I look at the open door and out into the office, catching the eye of a young woman, who smiles and then looks back down at her work. I turn again to the window and try not to stare at my reflection.
20
In the modern world, where everyone is brave and heroic, and life is conducted in superlatives, I expect there would be plenty of people who would have blindly charged into that farmhouse, when shots were being fired and the place was in a state of confusion, to do their bit. Good sense, in that narrative, would be seen by many as pusillanimity. I just saw it as good sense. However, where I was, without question, pusillanimous, was in not calling Quinn and letting him know I wouldn’t be in work tomorrow.
That was gutless. Equally so is the fact that I’ve turned my phone off. I’ll put it back on at some point along the way, the middle of the night, to make sure I don’t miss anything they really need to tell me.
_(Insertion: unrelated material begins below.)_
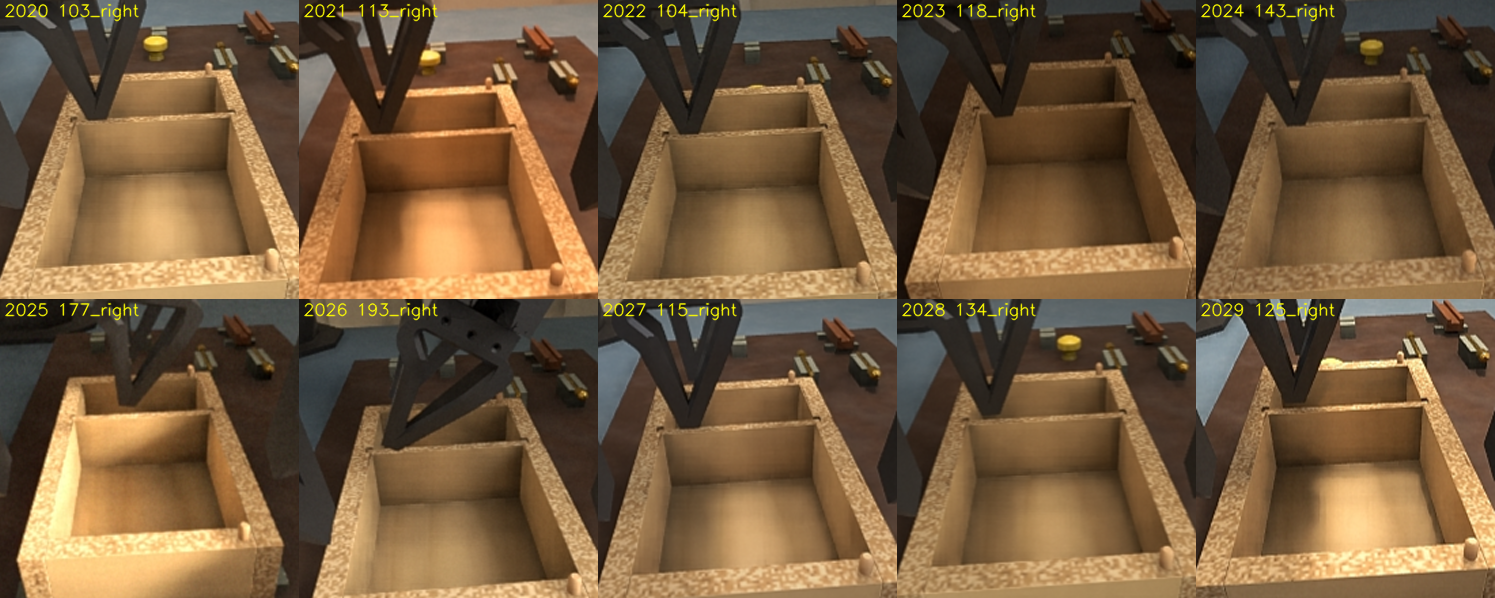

Other than, that is, the condemnation of my actions and whatever sanctions that Quinn is intending to lob at me.
Maybe I’ll speak to him tomorrow when he might have calmed down. Little to be gained from him shouting at me, and me growing entrenched in my decision not to get on a plane. Or, my decision not to come into work when told to, as he will no doubt put it.
I called Mary. Pretty craven. Getting the woman on the front desk to deliver the news. At least it was in the knowledge that Quinn isn’t a shoot-the-messenger type of man. Mary sounded concerned for me, rather than concerned about having to deliver the news. I didn’t feel I deserved her concern. I just wasn’t getting on a plane.
The DHM found a solution, and I’m sitting next to her right now. I’m driving the first leg, she’ll take over somewhere around about Riga. That means I get the bang-in-the-middle-of-the-night shift, starting around 1 a.m., so I’ll need to make sure I sleep while she’s driving.
Her name’s Dorothy. That’s all either of them told me. Works in the Embassy, but I’ve no idea what she does. UK-based, I presume. We don’t need to talk about it. So far, in fact, we haven’t talked about anything.